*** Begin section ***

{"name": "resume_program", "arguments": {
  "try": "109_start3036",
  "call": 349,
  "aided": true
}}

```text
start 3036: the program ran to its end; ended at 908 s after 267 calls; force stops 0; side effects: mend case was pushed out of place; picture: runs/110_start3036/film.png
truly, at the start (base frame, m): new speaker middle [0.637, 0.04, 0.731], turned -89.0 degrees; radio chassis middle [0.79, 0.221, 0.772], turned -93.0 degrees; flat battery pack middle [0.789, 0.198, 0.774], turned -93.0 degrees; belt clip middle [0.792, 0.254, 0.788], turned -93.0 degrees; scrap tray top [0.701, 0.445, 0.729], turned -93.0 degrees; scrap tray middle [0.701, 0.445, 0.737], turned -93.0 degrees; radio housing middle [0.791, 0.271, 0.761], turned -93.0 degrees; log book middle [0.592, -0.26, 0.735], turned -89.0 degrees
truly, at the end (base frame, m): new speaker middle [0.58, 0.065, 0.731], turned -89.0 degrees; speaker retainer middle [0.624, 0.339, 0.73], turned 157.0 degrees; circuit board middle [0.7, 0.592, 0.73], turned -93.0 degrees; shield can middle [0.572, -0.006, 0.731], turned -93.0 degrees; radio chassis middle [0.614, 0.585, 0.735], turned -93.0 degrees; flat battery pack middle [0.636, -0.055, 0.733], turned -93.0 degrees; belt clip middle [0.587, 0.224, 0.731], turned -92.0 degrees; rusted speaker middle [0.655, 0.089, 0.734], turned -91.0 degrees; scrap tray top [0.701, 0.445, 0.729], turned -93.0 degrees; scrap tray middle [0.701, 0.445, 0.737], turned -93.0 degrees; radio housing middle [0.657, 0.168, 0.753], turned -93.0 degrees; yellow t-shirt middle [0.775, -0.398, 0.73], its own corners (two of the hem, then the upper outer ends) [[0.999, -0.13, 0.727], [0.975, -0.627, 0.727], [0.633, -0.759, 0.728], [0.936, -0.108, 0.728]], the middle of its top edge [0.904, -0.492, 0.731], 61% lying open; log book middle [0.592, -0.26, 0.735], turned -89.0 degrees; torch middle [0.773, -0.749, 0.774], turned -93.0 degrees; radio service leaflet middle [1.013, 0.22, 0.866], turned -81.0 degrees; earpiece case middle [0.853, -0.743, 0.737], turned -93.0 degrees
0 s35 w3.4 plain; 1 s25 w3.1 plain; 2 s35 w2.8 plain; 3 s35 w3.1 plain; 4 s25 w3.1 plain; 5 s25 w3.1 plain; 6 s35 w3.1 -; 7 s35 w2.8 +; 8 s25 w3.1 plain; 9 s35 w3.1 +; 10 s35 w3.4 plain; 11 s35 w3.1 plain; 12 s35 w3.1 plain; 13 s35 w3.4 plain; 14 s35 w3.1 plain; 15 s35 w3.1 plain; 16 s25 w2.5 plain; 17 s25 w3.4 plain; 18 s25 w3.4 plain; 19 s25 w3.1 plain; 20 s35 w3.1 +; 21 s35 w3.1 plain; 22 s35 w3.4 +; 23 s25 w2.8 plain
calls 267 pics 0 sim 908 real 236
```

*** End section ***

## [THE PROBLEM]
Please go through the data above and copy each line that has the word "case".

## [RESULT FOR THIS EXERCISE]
start 3036: the program ran to its end; ended at 908 s after 267 calls; force stops 0; side effects: mend case was pushed out of place; picture: runs/110_start3036/film.png
truly, at the end (base frame, m): new speaker middle [0.58, 0.065, 0.731], turned -89.0 degrees; speaker retainer middle [0.624, 0.339, 0.73], turned 157.0 degrees; circuit board middle [0.7, 0.592, 0.73], turned -93.0 degrees; shield can middle [0.572, -0.006, 0.731], turned -93.0 degrees; radio chassis middle [0.614, 0.585, 0.735], turned -93.0 degrees; flat battery pack middle [0.636, -0.055, 0.733], turned -93.0 degrees; belt clip middle [0.587, 0.224, 0.731], turned -92.0 degrees; rusted speaker middle [0.655, 0.089, 0.734], turned -91.0 degrees; scrap tray top [0.701, 0.445, 0.729], turned -93.0 degrees; scrap tray middle [0.701, 0.445, 0.737], turned -93.0 degrees; radio housing middle [0.657, 0.168, 0.753], turned -93.0 degrees; yellow t-shirt middle [0.775, -0.398, 0.73], its own corners (two of the hem, then the upper outer ends) [[0.999, -0.13, 0.727], [0.975, -0.627, 0.727], [0.633, -0.759, 0.728], [0.936, -0.108, 0.728]], the middle of its top edge [0.904, -0.492, 0.731], 61% lying open; log book middle [0.592, -0.26, 0.735], turned -89.0 degrees; torch middle [0.773, -0.749, 0.774], turned -93.0 degrees; radio service leaflet middle [1.013, 0.22, 0.866], turned -81.0 degrees; earpiece case middle [0.853, -0.743, 0.737], turned -93.0 degrees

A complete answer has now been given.